I thought a lot about what it would look like to show up as an illuminator in all parts of my life. When I am coaching my job is to ask the right questions and make people feel seen. How can I ensure that I bring this same quality out of the office with me consistently? What’s that saying…”the painter’s house is never painted”? I want to be sure my house is always painted, so to speak. The book talked about a German word, herzensbildung, which means to train one’s heart to see the full humanity in another. In literal translation it’s “heart education.” I love that.

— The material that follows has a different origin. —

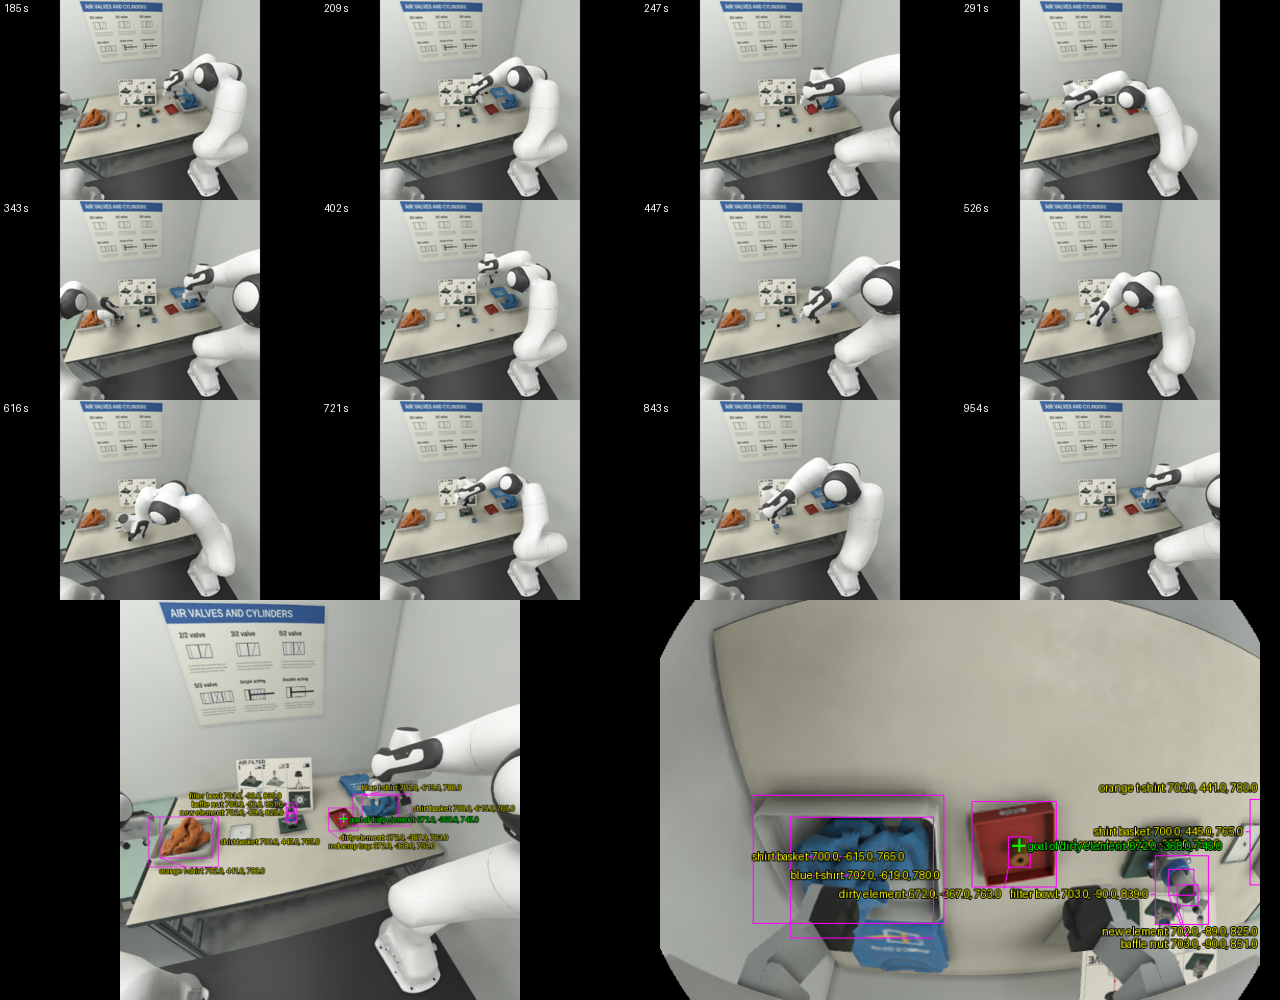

Lesson #11 – September 2025
When in doubt, return to a Beginner’s Mind
This month we celebrated the joy of two birthdays in our family, and one unexpected loss of our sweet puppy, Penelope. Remember when I said this year was about living in duality? My intention through it all was to stay in my truth, and try to keep tuning into my wisdom. Helping my children learn how to grieve in a healthy and authentic manner was a painful, yet powerful teacher to me as well. My son turned to ritual, singing songs about our beloved puppy; and my daughter illustrated her grief with words, “my grief feels like an icky perfume is stuck in my chest.” I was in awe of them, and felt like I learned as much from them. I was reminded of the powerful concept of a Beginner’s Mind.
I revisited my two-way prayer practice, and was inspired to model love, rest when rest was needed, and push when strength was needed. Despite the hardship, I felt really present with my clients and honed in on being an Illuminator.
Lesson #12 – October 2025
We are all ages we’ve ever been
October tied all of this year’s experiences together with a nice little bow. On the way to The Happy Hour’s retreat at Miraval in Austin, I listened to a meditation in which listeners are guided to meet their Higher Selves. I let my imagination run wild, and was able to see my higher self as a steady woman with a soft smile on her face, propped up against a tree holding hands with three younger versions of myself. The concept “we are all ages we’ve ever been,” reverberated through my mind. I was reminded of how nurturing these selves isn’t about going backwards, but rather the opposite, it fosters forward movement, healing and growth.